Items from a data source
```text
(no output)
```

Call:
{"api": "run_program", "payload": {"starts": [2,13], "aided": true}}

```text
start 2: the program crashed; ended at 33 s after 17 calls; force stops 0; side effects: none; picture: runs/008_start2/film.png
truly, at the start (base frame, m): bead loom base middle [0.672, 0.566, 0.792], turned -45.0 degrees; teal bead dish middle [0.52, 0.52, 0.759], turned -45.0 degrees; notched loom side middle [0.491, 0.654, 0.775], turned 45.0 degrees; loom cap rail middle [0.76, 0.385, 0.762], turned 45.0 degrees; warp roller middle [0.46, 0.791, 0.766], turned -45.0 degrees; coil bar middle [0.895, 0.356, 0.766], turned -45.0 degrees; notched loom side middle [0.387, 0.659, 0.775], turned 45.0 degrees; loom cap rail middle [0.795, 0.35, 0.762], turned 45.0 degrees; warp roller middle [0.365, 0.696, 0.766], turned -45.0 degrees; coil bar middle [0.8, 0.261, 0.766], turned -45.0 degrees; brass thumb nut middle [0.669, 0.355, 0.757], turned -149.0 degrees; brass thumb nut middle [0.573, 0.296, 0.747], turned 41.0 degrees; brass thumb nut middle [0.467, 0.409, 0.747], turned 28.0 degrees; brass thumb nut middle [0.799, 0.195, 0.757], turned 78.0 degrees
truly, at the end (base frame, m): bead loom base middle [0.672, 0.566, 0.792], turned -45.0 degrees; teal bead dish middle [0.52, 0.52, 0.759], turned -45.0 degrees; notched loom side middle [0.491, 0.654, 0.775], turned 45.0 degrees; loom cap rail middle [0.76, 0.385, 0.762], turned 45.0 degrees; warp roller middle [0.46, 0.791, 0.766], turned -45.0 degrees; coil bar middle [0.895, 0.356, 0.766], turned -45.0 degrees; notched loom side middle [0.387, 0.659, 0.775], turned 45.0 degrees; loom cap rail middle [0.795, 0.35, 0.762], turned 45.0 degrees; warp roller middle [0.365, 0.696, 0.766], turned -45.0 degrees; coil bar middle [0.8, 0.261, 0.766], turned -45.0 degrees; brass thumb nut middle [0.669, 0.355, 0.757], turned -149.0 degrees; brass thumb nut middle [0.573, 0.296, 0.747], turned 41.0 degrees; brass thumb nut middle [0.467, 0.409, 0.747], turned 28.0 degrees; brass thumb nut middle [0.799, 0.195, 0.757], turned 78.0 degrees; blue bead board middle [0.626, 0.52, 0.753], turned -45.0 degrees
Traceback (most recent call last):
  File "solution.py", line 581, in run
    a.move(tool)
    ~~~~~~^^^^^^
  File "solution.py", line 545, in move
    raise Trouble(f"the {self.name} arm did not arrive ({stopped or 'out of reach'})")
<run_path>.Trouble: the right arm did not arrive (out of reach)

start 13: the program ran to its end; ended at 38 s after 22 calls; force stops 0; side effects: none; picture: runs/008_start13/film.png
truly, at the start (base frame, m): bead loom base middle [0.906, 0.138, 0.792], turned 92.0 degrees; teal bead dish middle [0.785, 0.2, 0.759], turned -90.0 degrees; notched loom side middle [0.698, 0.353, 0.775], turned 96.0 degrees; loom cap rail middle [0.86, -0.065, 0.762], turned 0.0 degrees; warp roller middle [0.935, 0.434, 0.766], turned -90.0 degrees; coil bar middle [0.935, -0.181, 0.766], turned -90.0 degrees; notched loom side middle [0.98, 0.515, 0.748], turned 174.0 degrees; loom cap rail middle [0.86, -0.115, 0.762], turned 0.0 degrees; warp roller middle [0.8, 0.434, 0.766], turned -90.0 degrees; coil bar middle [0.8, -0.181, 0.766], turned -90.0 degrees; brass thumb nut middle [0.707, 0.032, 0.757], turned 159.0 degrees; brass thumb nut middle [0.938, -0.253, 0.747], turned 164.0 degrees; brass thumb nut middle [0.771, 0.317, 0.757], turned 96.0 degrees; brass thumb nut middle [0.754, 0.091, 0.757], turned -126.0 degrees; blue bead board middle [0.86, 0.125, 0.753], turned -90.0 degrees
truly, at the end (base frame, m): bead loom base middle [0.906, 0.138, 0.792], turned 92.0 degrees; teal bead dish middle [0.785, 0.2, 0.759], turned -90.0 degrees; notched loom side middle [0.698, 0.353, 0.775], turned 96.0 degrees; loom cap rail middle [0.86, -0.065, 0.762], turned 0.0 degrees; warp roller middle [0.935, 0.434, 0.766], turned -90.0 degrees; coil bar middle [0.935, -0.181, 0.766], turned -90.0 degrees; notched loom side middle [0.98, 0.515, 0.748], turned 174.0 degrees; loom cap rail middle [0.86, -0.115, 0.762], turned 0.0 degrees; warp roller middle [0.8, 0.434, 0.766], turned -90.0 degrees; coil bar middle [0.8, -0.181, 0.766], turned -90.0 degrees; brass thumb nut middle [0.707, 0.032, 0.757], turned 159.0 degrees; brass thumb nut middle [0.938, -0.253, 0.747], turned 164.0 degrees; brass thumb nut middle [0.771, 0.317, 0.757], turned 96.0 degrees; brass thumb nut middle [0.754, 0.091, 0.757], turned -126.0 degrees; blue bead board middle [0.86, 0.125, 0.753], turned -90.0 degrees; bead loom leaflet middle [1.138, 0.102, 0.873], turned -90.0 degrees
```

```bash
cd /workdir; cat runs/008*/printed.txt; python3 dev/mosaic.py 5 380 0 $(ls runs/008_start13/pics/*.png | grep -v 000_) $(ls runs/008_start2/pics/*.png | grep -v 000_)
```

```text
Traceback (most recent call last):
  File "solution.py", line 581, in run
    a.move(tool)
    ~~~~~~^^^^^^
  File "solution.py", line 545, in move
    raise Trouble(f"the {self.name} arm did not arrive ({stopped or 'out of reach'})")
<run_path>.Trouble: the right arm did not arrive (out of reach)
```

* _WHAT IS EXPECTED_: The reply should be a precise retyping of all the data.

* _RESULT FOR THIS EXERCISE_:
```text
(no output)
```

Call:
{"api": "run_program", "payload": {"starts": [2,13], "aided": true}}

```text
start 2: the program crashed; ended at 33 s after 17 calls; force stops 0; side effects: none; picture: runs/008_start2/film.png
truly, at the start (base frame, m): bead loom base middle [0.672, 0.566, 0.792], turned -45.0 degrees; teal bead dish middle [0.52, 0.52, 0.759], turned -45.0 degrees; notched loom side middle [0.491, 0.654, 0.775], turned 45.0 degrees; loom cap rail middle [0.76, 0.385, 0.762], turned 45.0 degrees; warp roller middle [0.46, 0.791, 0.766], turned -45.0 degrees; coil bar middle [0.895, 0.356, 0.766], turned -45.0 degrees; notched loom side middle [0.387, 0.659, 0.775], turned 45.0 degrees; loom cap rail middle [0.795, 0.35, 0.762], turned 45.0 degrees; warp roller middle [0.365, 0.696, 0.766], turned -45.0 degrees; coil bar middle [0.8, 0.261, 0.766], turned -45.0 degrees; brass thumb nut middle [0.669, 0.355, 0.757], turned -149.0 degrees; brass thumb nut middle [0.573, 0.296, 0.747], turned 41.0 degrees; brass thumb nut middle [0.467, 0.409, 0.747], turned 28.0 degrees; brass thumb nut middle [0.799, 0.195, 0.757], turned 78.0 degrees
truly, at the end (base frame, m): bead loom base middle [0.672, 0.566, 0.792], turned -45.0 degrees; teal bead dish middle [0.52, 0.52, 0.759], turned -45.0 degrees; notched loom side middle [0.491, 0.654, 0.775], turned 45.0 degrees; loom cap rail middle [0.76, 0.385, 0.762], turned 45.0 degrees; warp roller middle [0.46, 0.791, 0.766], turned -45.0 degrees; coil bar middle [0.895, 0.356, 0.766], turned -45.0 degrees; notched loom side middle [0.387, 0.659, 0.775], turned 45.0 degrees; loom cap rail middle [0.795, 0.35, 0.762], turned 45.0 degrees; warp roller middle [0.365, 0.696, 0.766], turned -45.0 degrees; coil bar middle [0.8, 0.261, 0.766], turned -45.0 degrees; brass thumb nut middle [0.669, 0.355, 0.757], turned -149.0 degrees; brass thumb nut middle [0.573, 0.296, 0.747], turned 41.0 degrees; brass thumb nut middle [0.467, 0.409, 0.747], turned 28.0 degrees; brass thumb nut middle [0.799, 0.195, 0.757], turned 78.0 degrees; blue bead board middle [0.626, 0.52, 0.753], turned -45.0 degrees
Traceback (most recent call last):
  File "solution.py", line 581, in run
    a.move(tool)
    ~~~~~~^^^^^^
  File "solution.py", line 545, in move
    raise Trouble(f"the {self.name} arm did not arrive ({stopped or 'out of reach'})")
<run_path>.Trouble: the right arm did not arrive (out of reach)

start 13: the program ran to its end; ended at 38 s after 22 calls; force stops 0; side effects: none; picture: runs/008_start13/film.png
truly, at the start (base frame, m): bead loom base middle [0.906, 0.138, 0.792], turned 92.0 degrees; teal bead dish middle [0.785, 0.2, 0.759], turned -90.0 degrees; notched loom side middle [0.698, 0.353, 0.775], turned 96.0 degrees; loom cap rail middle [0.86, -0.065, 0.762], turned 0.0 degrees; warp roller middle [0.935, 0.434, 0.766], turned -90.0 degrees; coil bar middle [0.935, -0.181, 0.766], turned -90.0 degrees; notched loom side middle [0.98, 0.515, 0.748], turned 174.0 degrees; loom cap rail middle [0.86, -0.115, 0.762], turned 0.0 degrees; warp roller middle [0.8, 0.434, 0.766], turned -90.0 degrees; coil bar middle [0.8, -0.181, 0.766], turned -90.0 degrees; brass thumb nut middle [0.707, 0.032, 0.757], turned 159.0 degrees; brass thumb nut middle [0.938, -0.253, 0.747], turned 164.0 degrees; brass thumb nut middle [0.771, 0.317, 0.757], turned 96.0 degrees; brass thumb nut middle [0.754, 0.091, 0.757], turned -126.0 degrees; blue bead board middle [0.86, 0.125, 0.753], turned -90.0 degrees
truly, at the end (base frame, m): bead loom base middle [0.906, 0.138, 0.792], turned 92.0 degrees; teal bead dish middle [0.785, 0.2, 0.759], turned -90.0 degrees; notched loom side middle [0.698, 0.353, 0.775], turned 96.0 degrees; loom cap rail middle [0.86, -0.065, 0.762], turned 0.0 degrees; warp roller middle [0.935, 0.434, 0.766], turned -90.0 degrees; coil bar middle [0.935, -0.181, 0.766], turned -90.0 degrees; notched loom side middle [0.98, 0.515, 0.748], turned 174.0 degrees; loom cap rail middle [0.86, -0.115, 0.762], turned 0.0 degrees; warp roller middle [0.8, 0.434, 0.766], turned -90.0 degrees; coil bar middle [0.8, -0.181, 0.766], turned -90.0 degrees; brass thumb nut middle [0.707, 0.032, 0.757], turned 159.0 degrees; brass thumb nut middle [0.938, -0.253, 0.747], turned 164.0 degrees; brass thumb nut middle [0.771, 0.317, 0.757], turned 96.0 degrees; brass thumb nut middle [0.754, 0.091, 0.757], turned -126.0 degrees; blue bead board middle [0.86, 0.125, 0.753], turned -90.0 degrees; bead loom leaflet middle [1.138, 0.102, 0.873], turned -90.0 degrees
```

```bash
cd /workdir; cat runs/008*/printed.txt; python3 dev/mosaic.py 5 380 0 $(ls runs/008_start13/pics/*.png | grep -v 000_) $(ls runs/008_start2/pics/*.png | grep -v 000_)
```

```text
Traceback (most recent call last):
  File "solution.py", line 581, in run
    a.move(tool)
    ~~~~~~^^^^^^
  File "solution.py", line 545, in move
    raise Trouble(f"the {self.name} arm did not arrive ({stopped or 'out of reach'})")
<run_path>.Trouble: the right arm did not arrive (out of reach)
```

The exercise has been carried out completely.